StockMarketWire.com - Aminex has executed a fully-termed gas sales agreement with the Tanzania Petroleum Development Corporation for the Kiliwani North gas field, which moves the company into its much anticipated production phase.

Participants in the Kiliwani North Development Licence are: Ndovu Resources Ltd (Aminex) 55.575% (operator), RAK Gas LLC 23.75%, Bounty Oil & Gas NL 9.5%, Solo Oil plc 6.175% and TPDC 5%.

The Kiliwani North GSA allows for the expected depletion of production from the field over time. In each contract year TPDC will be required to purchase, take delivery of or pay for a pre-determined volume of gas. In the event that TPDC elects not to take delivery of the pre-determined volume, it will pay for the equivalent of 85% of the agreed commercial rate of gas to be supplied, adjusted each year in accordance with the terms of the GSA. Gas from Kiliwani North will be supplied to the recently completed Songo Songo gas processing plant.

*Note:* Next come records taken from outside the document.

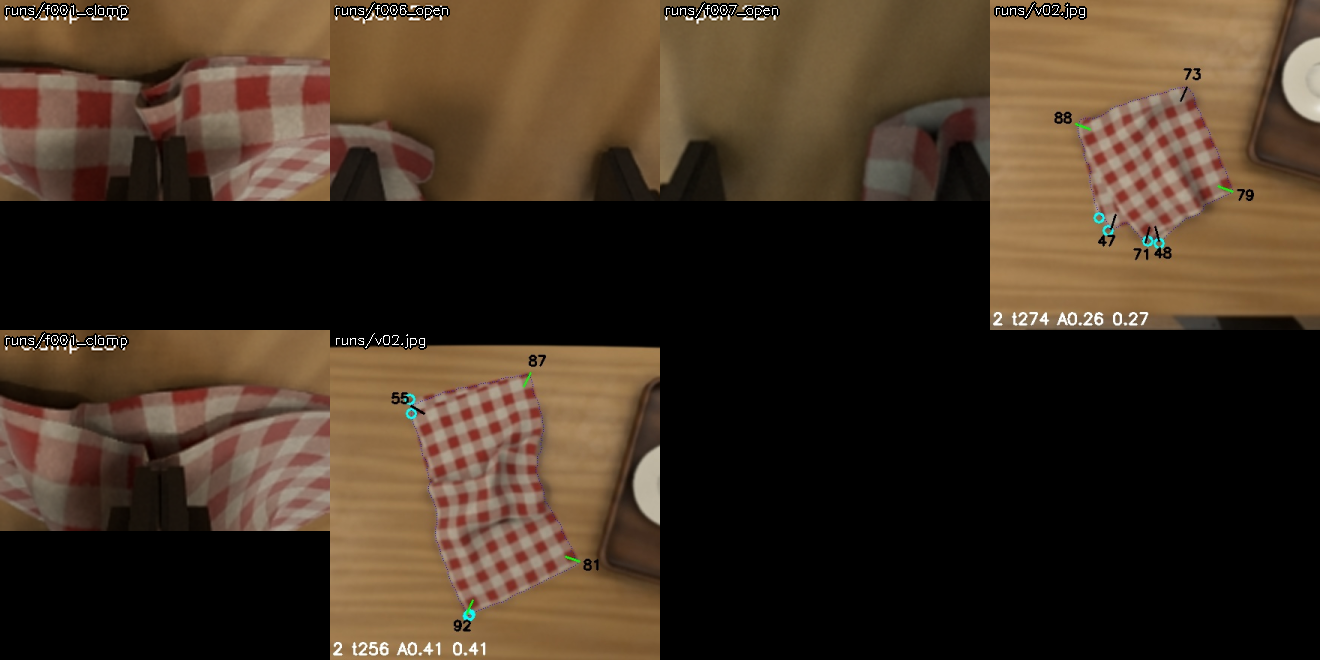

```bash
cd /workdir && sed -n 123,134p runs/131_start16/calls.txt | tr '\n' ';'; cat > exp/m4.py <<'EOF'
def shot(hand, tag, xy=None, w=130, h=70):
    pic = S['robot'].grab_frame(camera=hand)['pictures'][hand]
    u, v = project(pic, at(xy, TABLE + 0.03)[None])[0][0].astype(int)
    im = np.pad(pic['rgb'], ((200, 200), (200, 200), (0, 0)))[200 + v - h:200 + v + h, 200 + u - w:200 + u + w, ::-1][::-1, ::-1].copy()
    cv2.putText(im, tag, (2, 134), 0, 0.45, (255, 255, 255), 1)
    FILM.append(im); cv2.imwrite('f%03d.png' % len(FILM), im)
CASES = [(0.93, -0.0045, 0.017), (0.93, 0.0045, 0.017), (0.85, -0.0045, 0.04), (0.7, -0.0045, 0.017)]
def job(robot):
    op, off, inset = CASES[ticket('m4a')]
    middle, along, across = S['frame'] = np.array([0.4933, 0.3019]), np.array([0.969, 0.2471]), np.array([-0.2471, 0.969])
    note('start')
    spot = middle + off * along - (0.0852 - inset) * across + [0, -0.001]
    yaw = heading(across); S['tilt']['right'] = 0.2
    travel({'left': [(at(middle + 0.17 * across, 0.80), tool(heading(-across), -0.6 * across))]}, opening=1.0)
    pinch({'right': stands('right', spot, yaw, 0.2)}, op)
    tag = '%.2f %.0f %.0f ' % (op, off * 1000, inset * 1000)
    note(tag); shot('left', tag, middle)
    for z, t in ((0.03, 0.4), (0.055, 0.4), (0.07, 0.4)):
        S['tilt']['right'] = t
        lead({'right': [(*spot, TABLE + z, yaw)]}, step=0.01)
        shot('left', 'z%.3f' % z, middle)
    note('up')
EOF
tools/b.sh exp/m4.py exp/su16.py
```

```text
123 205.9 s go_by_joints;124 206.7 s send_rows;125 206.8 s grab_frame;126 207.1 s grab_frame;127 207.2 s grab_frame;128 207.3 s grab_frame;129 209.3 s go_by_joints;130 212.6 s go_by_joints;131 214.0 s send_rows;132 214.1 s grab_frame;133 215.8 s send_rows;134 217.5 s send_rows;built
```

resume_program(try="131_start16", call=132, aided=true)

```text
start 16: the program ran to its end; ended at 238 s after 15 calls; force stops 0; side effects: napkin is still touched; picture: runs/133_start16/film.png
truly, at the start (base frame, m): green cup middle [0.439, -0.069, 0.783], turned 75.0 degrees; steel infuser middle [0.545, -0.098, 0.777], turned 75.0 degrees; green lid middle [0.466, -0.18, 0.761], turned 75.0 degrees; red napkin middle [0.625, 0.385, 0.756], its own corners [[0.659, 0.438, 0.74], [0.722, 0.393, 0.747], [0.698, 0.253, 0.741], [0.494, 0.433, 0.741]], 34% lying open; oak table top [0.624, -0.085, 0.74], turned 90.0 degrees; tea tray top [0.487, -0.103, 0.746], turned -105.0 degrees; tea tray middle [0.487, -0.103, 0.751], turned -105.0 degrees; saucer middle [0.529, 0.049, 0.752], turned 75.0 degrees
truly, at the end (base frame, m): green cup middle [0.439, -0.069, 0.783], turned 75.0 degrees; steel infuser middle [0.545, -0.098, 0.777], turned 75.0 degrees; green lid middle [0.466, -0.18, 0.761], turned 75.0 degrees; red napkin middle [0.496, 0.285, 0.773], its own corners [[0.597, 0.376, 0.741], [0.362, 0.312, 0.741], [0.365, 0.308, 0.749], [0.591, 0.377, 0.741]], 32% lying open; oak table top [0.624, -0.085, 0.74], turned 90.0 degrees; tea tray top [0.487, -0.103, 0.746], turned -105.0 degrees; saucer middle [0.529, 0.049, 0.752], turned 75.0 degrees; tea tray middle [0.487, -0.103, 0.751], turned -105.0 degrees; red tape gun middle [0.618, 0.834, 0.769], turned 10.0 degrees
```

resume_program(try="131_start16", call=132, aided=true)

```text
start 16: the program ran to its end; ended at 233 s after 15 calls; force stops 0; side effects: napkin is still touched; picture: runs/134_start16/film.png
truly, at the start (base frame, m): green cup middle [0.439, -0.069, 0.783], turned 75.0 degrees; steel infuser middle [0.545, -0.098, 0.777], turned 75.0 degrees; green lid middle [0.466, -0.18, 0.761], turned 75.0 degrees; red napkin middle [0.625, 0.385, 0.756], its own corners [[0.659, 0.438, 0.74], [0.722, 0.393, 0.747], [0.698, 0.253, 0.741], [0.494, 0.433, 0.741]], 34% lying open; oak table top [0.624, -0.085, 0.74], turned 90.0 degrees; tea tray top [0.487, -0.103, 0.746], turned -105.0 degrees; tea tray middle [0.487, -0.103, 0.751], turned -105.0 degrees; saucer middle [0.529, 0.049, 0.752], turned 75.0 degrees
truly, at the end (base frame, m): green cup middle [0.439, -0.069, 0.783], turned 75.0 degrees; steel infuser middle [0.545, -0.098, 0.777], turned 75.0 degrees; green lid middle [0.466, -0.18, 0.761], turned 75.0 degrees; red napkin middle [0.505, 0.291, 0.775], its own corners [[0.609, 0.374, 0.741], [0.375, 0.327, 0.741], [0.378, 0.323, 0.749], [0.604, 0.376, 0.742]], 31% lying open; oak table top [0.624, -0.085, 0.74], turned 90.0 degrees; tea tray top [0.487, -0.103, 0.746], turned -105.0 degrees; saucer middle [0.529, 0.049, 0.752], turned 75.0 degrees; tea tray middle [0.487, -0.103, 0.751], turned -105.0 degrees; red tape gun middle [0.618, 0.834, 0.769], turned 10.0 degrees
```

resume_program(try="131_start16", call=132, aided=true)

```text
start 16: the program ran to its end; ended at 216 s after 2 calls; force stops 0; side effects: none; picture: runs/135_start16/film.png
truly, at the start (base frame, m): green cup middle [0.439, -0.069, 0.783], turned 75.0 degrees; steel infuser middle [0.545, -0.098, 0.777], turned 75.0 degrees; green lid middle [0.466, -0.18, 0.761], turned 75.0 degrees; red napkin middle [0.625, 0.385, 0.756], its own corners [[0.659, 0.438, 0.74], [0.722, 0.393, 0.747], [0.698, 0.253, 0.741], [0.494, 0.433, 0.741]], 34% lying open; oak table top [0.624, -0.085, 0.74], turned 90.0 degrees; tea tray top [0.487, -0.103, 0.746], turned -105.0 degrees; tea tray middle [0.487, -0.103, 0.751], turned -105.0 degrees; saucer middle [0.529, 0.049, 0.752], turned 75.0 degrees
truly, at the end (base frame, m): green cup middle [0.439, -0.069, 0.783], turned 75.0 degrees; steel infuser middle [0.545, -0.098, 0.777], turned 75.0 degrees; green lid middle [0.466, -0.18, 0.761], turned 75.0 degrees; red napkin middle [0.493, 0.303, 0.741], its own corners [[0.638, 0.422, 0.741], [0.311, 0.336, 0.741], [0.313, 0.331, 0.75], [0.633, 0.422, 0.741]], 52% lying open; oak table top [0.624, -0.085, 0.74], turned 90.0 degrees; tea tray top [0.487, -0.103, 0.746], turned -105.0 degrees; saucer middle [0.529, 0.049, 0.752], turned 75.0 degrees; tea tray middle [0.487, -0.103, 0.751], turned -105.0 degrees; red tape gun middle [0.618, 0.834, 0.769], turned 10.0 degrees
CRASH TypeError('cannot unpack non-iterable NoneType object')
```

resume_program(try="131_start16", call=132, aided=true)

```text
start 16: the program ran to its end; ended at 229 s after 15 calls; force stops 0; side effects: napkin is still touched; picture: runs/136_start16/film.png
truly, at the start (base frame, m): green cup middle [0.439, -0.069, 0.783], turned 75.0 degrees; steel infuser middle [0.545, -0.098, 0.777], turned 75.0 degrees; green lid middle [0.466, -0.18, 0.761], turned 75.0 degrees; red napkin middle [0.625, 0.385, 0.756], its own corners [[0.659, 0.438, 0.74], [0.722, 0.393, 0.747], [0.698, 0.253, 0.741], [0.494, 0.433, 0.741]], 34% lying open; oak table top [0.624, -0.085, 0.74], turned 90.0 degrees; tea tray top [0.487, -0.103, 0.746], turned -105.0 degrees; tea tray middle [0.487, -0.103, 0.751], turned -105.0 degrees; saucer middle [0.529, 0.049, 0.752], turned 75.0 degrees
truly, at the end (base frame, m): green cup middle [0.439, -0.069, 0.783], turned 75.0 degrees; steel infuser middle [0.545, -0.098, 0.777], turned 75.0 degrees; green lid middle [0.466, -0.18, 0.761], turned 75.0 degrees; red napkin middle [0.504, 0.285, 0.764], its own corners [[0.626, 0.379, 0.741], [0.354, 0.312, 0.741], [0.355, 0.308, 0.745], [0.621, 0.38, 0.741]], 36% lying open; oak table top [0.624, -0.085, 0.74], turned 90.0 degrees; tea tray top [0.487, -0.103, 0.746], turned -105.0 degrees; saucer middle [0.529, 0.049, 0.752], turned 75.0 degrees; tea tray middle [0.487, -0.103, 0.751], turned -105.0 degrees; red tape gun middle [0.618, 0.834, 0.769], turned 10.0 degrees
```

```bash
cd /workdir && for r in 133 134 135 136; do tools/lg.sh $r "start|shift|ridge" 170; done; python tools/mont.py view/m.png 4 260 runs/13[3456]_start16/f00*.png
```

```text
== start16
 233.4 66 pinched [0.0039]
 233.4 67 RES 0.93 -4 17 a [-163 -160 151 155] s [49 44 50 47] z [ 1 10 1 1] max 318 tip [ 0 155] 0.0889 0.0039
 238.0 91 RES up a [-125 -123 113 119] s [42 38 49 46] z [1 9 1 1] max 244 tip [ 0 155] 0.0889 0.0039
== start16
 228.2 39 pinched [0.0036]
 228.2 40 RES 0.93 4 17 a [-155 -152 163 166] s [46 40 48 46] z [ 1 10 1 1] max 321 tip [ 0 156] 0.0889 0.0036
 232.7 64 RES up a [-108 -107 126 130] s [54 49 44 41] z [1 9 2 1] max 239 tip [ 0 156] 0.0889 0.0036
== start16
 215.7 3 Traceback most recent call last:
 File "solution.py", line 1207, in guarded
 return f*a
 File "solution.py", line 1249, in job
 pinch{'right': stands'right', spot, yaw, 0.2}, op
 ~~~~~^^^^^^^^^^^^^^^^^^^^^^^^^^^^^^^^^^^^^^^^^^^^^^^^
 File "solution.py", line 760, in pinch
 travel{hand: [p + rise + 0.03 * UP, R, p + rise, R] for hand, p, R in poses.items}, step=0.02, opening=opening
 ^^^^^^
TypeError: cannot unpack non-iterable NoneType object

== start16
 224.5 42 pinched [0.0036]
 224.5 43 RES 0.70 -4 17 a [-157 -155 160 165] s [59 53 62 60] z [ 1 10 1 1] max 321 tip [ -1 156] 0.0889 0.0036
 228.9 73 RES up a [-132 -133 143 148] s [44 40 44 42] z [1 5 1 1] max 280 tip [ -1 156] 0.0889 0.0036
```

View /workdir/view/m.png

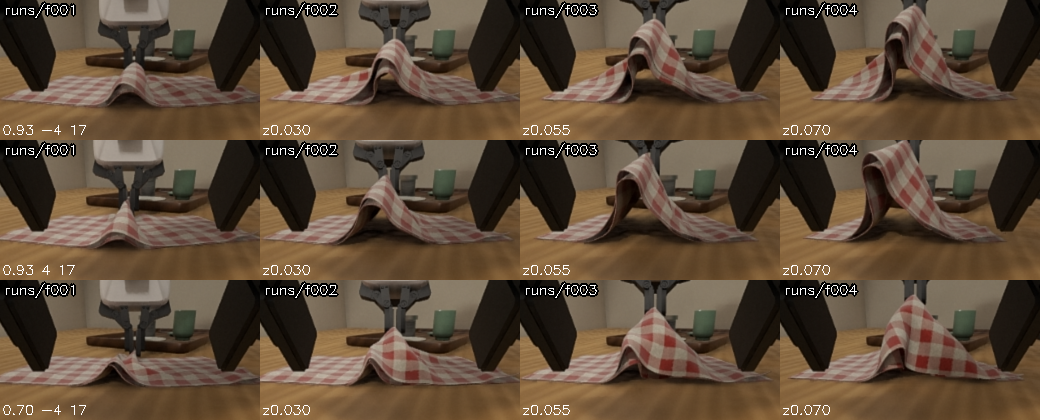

Final well preparations, which are currently ongoing, are being completed prior to testing and commissioning of the new plant. During this phase production rates will be varied to optimise well life and establish commercial rates. During the testing and commissioning phase, the TPDC will be invoiced for gas produced at the end of each month and will be required to pay on invoice.

The start of commercial operations will be mutually agreed between the TPDC and the Company after testing and commissioning has been completed. Each month, the TPDC will be required to pay one month's revenues in advance, secured with a letter of credit issued by the Tanzania Investment Bank. Monthly revenues will be calculated based on actual production, and adjustments will be made at the end of each month for any discrepancy between estimated and actual throughput.

Gas will be sold at USD3.00 per mmbtu (approximately USD3.07 per mcf) and the price will be adjusted annually by applying an agreed United States Consumer Price Index. The gas price is not linked to any commodity price so is unaffected by current commodity market conditions.

Gas revenues will be invoiced and payable in US dollars and the gas delivery point will be at the outlet flange of the Kiliwani North wellhead. By selling the gas at the wellhead, the joint venture partners will not be responsible for pipeline transportation and processing fees.